63. Fuego en el cuerpo

Hay incendios que pueden durar una vida entera. Cuando llega la hora siento la inquietud de los animales ante las llamas. Me deslizo por el pasillo y llego a tu habitación sin aliento. Nos buscamos en la penumbra, mis sentidos te eligen por aclamación. Forcejeamos con el pudor hasta ponerlo en vergüenza. El somier protesta, desconcertado tras una vida sin sobresaltos. Ignorando el golpeteo rítmico del cabecero contra la pared, nos emulsionamos hasta lograr una textura uniforme. Alcanzamos el punto de inflexión, el de ebullición, el de nieve y el de no retorno. Con las urgencias de la edad no tomamos precauciones. Intento un repliegue táctico, pero cortas mi retirada con una maniobra de piernas envolventes digna del mejor Bonaparte. Perdemos la cabeza y caemos por la madriguera del conejo blanco, donde un sombrerero aterrado nos advierte que tengamos cuidado con la cabeza. Antes de la pequeña muerte vemos una luz y, ante nosotros, pasan fugaces todos los polvos de nuestra vida. Me invade el deseo de quedarme, de esconderme del mundo contigo, pero vuelvo a mi habitación venciendo el desamparo de mis rodillas. En la residencia de ancianos «Nuevo Atardecer» las normas son muy estrictas.
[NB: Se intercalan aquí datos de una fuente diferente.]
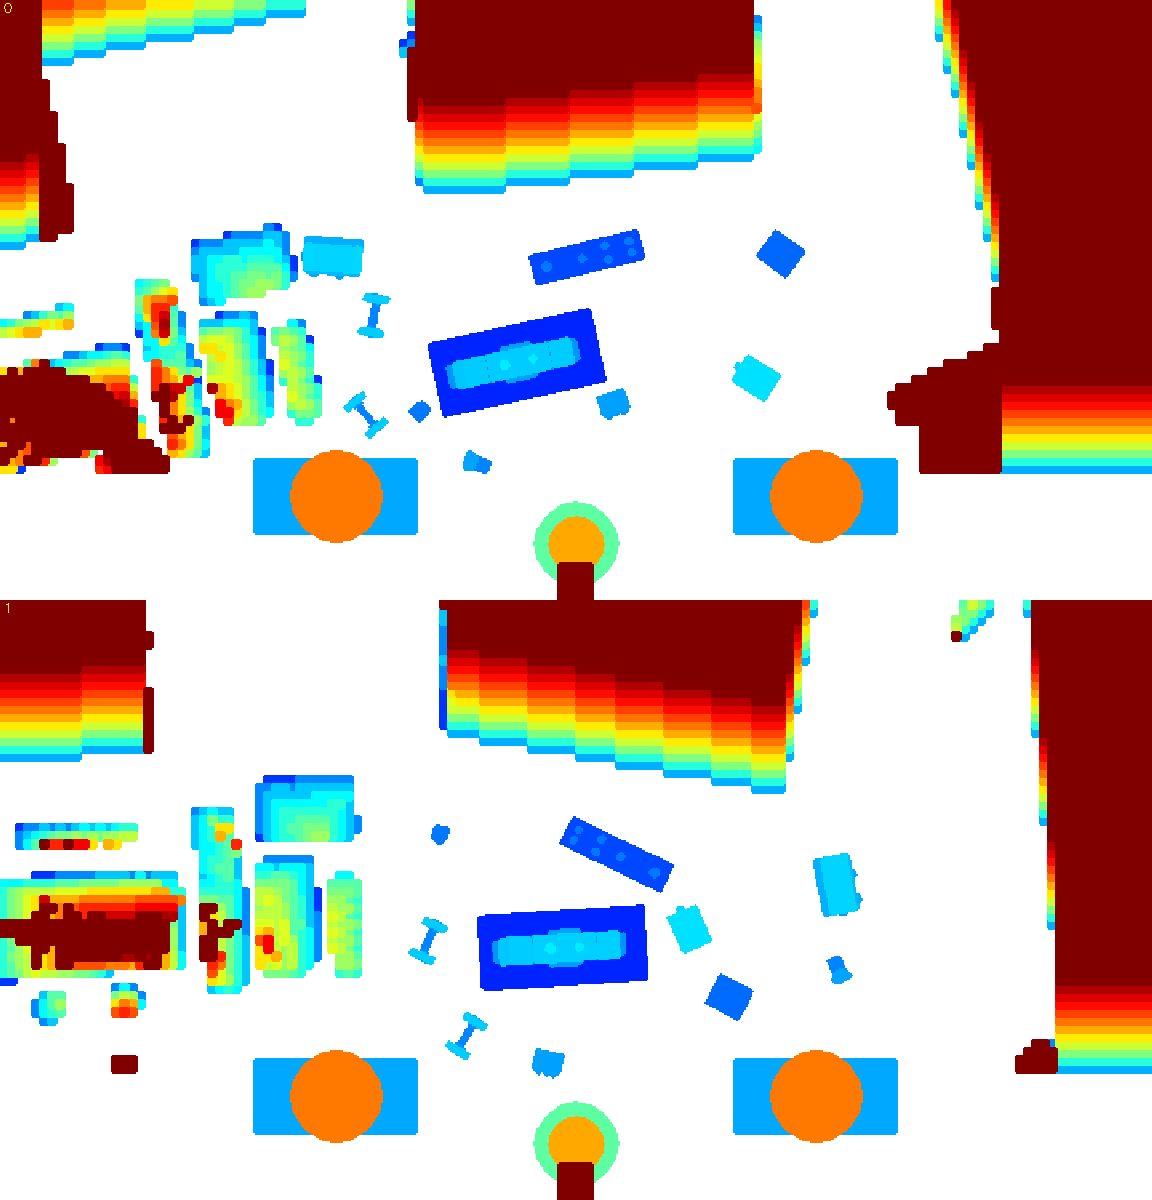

62. El plan. Paloma Hidalgo

Salió de debajo de la mesa con cuidado, sin rozar las piernas de los mayores. Una vez en la cocina se subió a una silla y cogió un vaso, necesitaba beber. En el salón alguien lloraba de nuevo, podría ser la abuela. O la tía Águeda. Bebió deprisa. Al volver, se cruzó con su padre en el pasillo, satisfecho creyó que sus ojos hinchados ya no le veían porque él también estaba muriéndose ya. Echó a correr. Tenía que darse prisa en llegar a su escondite, y acabar de comerse los cigarrillos que aún le quedaban de los cinco paquetes que encontró en la mesilla de su madre. Quizá, como ella solo gastaba dos paquetes al día según su padre, para la hora de cenar ya estaría muerto. Y ya no importaría que ella no pudiera regresar.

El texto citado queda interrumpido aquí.